The Peadiatric Cardiology team at Apollo Hospital here has successfully performed a complex and rare cardiac surgery on a prematurely born baby suffering from Ebstein’s Anomaly – a critical congenital heart ailment.
“A team of doctors at Apollo Hospitals successfully treated a critical 11-day-old baby boy with a complex and rare cardiac surgery,” Dr Girish Warrier, Senior Paediatric Cardiac Surgeon told reporters today.
“It was a high-risk surgery performed for the first time in the country,” the doctors claimed.
The baby had a very abnormal right side heart valve (Tricuspid valve) called Ebstein’s Anomaly, where the valve is abnormal and leaks profusely. He also had atresia of pulmonary valve, which meant that no blood flow was going to his lung from the heart for oxygenation. This life-threatening abnormality was detected by the doctors at Apollo Hospitals when the baby was still in the womb through a fetal echocardiography, they said.
“Initially, the team put him on ventilator support soon after birth and hoped to manage him medically for a few months before the surgery could be planned. The surgery was especially challenging because of his deteriorating condition, tiny baby size, small size of the heart (no bigger than an adult thumb) and organs,” said Dr Girish Warrier, who led the team in performing the surgery.
After a detailed consultation with the family, the team decided to go ahead with surgery on September 14, since without surgery, the child would not have survived, they said.

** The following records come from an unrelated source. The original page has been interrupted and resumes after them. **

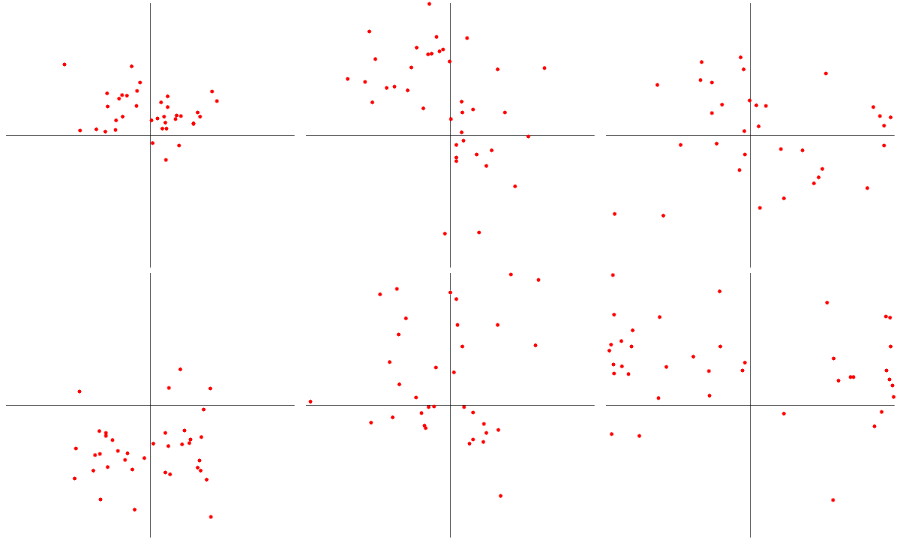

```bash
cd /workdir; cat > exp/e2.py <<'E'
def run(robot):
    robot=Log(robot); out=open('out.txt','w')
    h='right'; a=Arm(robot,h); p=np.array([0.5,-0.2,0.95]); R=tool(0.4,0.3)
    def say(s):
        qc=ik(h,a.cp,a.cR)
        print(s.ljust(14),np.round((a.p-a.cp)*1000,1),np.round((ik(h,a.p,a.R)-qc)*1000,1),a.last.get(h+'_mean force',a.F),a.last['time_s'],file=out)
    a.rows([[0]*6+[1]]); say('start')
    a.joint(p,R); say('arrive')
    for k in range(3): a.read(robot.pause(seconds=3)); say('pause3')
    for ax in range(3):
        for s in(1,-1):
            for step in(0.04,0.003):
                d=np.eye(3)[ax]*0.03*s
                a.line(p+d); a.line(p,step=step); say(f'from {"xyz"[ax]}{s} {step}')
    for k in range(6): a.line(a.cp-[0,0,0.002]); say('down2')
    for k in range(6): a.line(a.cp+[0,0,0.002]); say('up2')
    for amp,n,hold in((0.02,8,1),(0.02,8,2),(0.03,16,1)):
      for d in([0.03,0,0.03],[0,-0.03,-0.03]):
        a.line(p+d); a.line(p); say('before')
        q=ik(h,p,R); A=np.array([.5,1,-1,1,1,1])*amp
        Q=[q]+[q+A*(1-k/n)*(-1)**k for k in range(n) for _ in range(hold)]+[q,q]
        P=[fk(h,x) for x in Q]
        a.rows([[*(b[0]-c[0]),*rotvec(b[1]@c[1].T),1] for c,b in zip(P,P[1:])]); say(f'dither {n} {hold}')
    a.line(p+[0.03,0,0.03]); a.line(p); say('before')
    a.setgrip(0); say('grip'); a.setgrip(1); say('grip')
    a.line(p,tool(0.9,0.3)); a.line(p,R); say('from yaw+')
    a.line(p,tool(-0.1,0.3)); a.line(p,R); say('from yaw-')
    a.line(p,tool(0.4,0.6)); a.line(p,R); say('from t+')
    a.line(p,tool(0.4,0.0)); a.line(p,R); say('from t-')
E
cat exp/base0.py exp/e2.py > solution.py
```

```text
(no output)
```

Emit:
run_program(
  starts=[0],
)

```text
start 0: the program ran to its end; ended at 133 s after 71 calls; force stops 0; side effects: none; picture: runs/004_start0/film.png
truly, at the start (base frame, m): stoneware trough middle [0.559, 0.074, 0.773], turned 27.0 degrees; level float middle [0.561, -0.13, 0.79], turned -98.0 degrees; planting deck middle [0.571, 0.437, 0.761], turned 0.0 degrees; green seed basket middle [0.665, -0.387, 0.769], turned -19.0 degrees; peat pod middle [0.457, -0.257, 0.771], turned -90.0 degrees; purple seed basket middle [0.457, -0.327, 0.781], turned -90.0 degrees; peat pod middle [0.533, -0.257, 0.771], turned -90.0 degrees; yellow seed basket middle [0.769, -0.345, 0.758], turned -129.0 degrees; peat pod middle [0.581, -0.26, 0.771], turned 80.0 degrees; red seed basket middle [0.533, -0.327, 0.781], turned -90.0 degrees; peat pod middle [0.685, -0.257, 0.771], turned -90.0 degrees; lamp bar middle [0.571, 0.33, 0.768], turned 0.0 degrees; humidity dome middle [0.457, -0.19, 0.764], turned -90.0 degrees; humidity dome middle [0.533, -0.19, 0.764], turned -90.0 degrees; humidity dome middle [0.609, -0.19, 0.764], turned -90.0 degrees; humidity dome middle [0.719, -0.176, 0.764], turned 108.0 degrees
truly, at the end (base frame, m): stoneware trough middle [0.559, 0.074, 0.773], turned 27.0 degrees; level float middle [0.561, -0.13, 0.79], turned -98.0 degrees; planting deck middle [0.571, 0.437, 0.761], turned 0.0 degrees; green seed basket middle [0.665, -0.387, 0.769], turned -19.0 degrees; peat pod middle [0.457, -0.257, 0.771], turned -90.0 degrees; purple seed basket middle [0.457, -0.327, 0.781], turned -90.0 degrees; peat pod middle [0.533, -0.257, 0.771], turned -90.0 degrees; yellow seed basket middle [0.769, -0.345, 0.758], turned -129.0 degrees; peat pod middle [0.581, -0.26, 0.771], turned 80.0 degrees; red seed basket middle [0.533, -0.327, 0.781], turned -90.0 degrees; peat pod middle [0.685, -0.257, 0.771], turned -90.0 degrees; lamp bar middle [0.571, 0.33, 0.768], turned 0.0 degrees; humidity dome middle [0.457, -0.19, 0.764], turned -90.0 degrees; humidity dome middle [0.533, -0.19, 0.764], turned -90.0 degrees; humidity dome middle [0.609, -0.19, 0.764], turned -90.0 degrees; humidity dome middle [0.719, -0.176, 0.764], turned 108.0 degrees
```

The child had to be placed on cardiopulmonary bypass as preparatory to working inside the heart. Being only 1.2 Kg at birth and 11 days at the time of surgery, specially designed circuitry had to be used to place the child on bypass, the doctors said.
“Thereafter a shunt was created to provide reliable source of blood supply to the lungs for purification. The child tolerated the procedure well and was taken off the bypass machine and then shifted to the intensive care unit. He gradually recovered from the surgery and was shifted to the ward on the 14th post-operative day,” they said adding that additional challenges to his surgery were nutrition and infection control, but he is now recovering well.